The Case Against a Pandemic Treaty
Governance

The Case Against a Pandemic Treaty

Strengthening global health governance after COVID-19 does not require a pandemic treaty

Medical staff transport a COVID-19 patient from Brno to Prague, Czech Republic, on November 25, 2021.
Medical staff transport a COVID-19 patient from Brno to Prague, Czech Republic, on November 25, 2021. REUTERS/David W. Cerny

On November 29, a special session of the World Health Assembly (WHA) convenes to address whether the World Health Organization (WHO) should develop a convention, agreement, or other international instrument on pandemic preparedness and response. The session emerged from a proposal in 2020 for a pandemic treaty by the president of the Council of the European Union that WHO Director-General Tedros Adhanom Ghebreyesus, several states, and expert reports on the COVID-19 pandemic have supported. The WHA will consider different types of instruments, but the lion’s share of attention prior to the session has focused on a treaty.
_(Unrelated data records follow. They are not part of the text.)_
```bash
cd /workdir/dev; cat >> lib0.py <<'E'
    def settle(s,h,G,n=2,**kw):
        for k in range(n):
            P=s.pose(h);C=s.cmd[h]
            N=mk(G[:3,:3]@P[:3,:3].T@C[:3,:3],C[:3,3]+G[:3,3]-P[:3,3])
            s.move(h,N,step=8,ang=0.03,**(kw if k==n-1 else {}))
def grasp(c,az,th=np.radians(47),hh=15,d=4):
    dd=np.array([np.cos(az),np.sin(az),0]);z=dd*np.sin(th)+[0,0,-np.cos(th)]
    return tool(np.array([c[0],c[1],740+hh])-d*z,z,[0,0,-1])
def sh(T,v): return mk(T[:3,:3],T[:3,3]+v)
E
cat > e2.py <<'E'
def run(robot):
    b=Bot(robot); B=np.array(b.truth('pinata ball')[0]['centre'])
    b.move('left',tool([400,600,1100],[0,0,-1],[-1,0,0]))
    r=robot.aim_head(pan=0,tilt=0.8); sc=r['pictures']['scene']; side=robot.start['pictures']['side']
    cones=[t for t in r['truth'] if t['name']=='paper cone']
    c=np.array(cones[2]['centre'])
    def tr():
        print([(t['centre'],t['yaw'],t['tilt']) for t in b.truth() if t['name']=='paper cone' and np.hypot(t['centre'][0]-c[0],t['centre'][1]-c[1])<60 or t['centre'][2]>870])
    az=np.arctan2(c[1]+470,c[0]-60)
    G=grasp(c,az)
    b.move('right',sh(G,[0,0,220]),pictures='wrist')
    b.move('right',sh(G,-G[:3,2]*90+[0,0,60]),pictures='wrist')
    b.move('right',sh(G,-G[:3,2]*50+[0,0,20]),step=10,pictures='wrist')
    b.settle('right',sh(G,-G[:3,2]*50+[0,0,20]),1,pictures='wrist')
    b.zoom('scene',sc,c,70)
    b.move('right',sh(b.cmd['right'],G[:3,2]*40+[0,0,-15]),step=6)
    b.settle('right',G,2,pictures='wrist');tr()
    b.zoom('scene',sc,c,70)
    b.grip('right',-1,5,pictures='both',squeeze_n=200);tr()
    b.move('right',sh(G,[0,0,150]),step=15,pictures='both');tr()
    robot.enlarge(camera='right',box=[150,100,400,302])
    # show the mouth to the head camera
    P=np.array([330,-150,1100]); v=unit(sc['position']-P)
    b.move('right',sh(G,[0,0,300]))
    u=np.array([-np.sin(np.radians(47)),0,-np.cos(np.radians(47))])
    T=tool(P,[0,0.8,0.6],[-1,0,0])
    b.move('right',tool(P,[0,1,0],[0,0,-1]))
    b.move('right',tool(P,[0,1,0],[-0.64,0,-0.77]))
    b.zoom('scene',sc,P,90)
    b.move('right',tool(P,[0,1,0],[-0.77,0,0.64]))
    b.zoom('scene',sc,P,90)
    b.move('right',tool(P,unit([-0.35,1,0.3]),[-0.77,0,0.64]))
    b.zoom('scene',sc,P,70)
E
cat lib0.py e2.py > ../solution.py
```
Proposing a solution before probing the problems puts the cart before the horse

The argument for a pandemic treaty holds that it constitutes the best strategy for generating political commitment from countries to address the global health damage caused by COVID-19 and prepare for future pandemics. The case against a treaty questions the health, political, and legal components of this strategy and identifies potentially more effective ways to reconstitute global health governance after the COVID-19 disaster.

The Health Diagnosis

The pandemic treaty idea gathered support during a catastrophe that exposed many health problems. Proposing a solution before probing the problems puts the cart before the horse. But new thinking cannot wait until the pandemic ends. The treaty proposal provides a lens for scoping the COVID-scarred landscape to identify issues that need attention. The real concern is that the health “cart” is being loaded with so many problems that the treaty “horse” bears an unrealistic burden.

Advocates for a treaty have variously argued that it should address—among other things—surveillance, outbreak notification, the sharing of pathogen samples and genetic sequence information, zoonoses, pandemic prevention, trade and travel measures, equitable access to health countermeasures, health capacities in low-income countries, universal health coverage, social determinants of health, intellectual property rights, misinformation and disinformation, financing for pandemic preparedness and response, human rights, and strengthening the WHO.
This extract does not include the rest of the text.